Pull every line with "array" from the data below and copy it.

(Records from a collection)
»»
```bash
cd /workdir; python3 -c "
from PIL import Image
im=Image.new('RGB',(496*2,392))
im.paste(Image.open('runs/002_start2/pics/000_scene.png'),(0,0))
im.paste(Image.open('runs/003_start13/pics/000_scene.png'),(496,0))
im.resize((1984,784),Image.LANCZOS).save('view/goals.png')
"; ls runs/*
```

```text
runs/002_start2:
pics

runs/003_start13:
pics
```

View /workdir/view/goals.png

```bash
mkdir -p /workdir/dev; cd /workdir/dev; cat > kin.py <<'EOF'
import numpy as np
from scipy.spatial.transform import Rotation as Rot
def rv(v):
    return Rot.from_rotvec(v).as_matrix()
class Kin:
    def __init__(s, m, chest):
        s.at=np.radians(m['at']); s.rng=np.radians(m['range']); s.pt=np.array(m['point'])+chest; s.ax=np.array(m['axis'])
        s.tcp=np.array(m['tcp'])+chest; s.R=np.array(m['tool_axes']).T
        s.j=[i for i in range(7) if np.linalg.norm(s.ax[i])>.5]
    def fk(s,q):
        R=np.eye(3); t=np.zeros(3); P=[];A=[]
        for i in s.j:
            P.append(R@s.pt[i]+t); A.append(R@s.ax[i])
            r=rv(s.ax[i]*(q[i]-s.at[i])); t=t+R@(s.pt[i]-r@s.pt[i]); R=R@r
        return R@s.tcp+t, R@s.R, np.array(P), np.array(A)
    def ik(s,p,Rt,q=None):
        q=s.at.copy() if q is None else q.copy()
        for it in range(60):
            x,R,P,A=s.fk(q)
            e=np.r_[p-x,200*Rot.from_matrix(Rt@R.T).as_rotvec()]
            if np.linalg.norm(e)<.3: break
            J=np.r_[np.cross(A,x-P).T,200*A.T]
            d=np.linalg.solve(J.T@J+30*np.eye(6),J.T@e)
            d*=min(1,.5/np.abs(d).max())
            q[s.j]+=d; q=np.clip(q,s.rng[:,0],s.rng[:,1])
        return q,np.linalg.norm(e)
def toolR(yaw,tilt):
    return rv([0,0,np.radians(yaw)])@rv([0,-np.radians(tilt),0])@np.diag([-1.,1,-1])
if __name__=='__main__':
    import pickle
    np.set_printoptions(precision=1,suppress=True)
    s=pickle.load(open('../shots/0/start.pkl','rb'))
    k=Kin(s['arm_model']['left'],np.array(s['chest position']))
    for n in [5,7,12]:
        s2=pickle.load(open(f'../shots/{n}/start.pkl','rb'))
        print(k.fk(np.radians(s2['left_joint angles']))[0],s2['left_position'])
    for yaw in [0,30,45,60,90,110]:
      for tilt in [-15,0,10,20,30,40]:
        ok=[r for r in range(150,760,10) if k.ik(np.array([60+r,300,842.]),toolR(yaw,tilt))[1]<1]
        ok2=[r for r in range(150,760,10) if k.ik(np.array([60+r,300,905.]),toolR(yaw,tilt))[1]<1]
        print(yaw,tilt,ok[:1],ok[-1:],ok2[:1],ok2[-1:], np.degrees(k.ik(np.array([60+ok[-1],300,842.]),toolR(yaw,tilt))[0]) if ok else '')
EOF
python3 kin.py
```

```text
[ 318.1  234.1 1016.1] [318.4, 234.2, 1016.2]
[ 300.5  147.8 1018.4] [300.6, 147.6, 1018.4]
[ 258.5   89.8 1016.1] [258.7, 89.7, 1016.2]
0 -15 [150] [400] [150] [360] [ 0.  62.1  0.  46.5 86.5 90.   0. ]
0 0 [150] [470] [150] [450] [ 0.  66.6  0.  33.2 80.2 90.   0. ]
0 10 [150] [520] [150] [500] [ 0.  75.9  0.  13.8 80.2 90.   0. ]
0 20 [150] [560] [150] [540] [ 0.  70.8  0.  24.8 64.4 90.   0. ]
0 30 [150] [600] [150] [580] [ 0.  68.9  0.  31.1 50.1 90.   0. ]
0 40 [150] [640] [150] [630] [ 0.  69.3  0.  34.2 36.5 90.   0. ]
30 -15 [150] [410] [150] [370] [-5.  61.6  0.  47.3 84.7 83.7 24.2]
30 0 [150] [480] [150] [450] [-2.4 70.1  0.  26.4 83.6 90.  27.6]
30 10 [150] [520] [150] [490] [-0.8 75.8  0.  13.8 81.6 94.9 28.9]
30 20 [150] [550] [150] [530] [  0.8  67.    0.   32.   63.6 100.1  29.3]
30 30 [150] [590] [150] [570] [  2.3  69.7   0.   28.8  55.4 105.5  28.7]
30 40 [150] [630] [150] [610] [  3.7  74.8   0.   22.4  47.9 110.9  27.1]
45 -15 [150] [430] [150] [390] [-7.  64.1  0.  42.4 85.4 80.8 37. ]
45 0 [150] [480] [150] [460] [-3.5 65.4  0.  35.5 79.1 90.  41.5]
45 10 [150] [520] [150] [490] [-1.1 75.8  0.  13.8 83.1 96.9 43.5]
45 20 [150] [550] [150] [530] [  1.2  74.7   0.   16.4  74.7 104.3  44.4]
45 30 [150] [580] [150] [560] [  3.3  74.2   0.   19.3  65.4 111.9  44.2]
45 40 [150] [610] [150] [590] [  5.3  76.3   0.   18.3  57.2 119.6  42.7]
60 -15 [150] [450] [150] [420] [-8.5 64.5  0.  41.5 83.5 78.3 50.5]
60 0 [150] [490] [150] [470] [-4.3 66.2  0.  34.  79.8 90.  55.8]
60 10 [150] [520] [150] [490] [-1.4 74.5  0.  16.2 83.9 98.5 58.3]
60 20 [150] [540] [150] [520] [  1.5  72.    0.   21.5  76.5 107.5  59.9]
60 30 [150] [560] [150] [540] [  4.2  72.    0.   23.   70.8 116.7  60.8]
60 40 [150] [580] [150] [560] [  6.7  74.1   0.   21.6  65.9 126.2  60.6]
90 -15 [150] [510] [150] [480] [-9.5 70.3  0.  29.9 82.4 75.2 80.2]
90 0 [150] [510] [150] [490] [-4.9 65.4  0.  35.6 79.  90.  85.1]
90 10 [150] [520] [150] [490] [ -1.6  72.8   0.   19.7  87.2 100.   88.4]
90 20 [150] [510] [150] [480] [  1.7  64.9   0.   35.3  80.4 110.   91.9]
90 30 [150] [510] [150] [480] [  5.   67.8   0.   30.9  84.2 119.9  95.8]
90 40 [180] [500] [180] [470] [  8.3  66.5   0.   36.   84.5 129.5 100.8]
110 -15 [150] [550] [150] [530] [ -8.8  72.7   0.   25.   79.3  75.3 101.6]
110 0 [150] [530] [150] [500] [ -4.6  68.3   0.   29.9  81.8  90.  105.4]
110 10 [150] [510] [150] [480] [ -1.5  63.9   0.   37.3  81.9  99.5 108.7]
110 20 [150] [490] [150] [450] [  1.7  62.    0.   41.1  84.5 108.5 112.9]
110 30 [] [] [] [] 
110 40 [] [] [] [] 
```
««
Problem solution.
        s.at=np.radians(m['at']); s.rng=np.radians(m['range']); s.pt=np.array(m['point'])+chest; s.ax=np.array(m['axis'])
        s.tcp=np.array(m['tcp'])+chest; s.R=np.array(m['tool_axes']).T
        return R@s.tcp+t, R@s.R, np.array(P), np.array(A)
    k=Kin(s['arm_model']['left'],np.array(s['chest position']))
        ok=[r for r in range(150,760,10) if k.ik(np.array([60+r,300,842.]),toolR(yaw,tilt))[1]<1]
        ok2=[r for r in range(150,760,10) if k.ik(np.array([60+r,300,905.]),toolR(yaw,tilt))[1]<1]
        print(yaw,tilt,ok[:1],ok[-1:],ok2[:1],ok2[-1:], np.degrees(k.ik(np.array([60+ok[-1],300,842.]),toolR(yaw,tilt))[0]) if ok else '')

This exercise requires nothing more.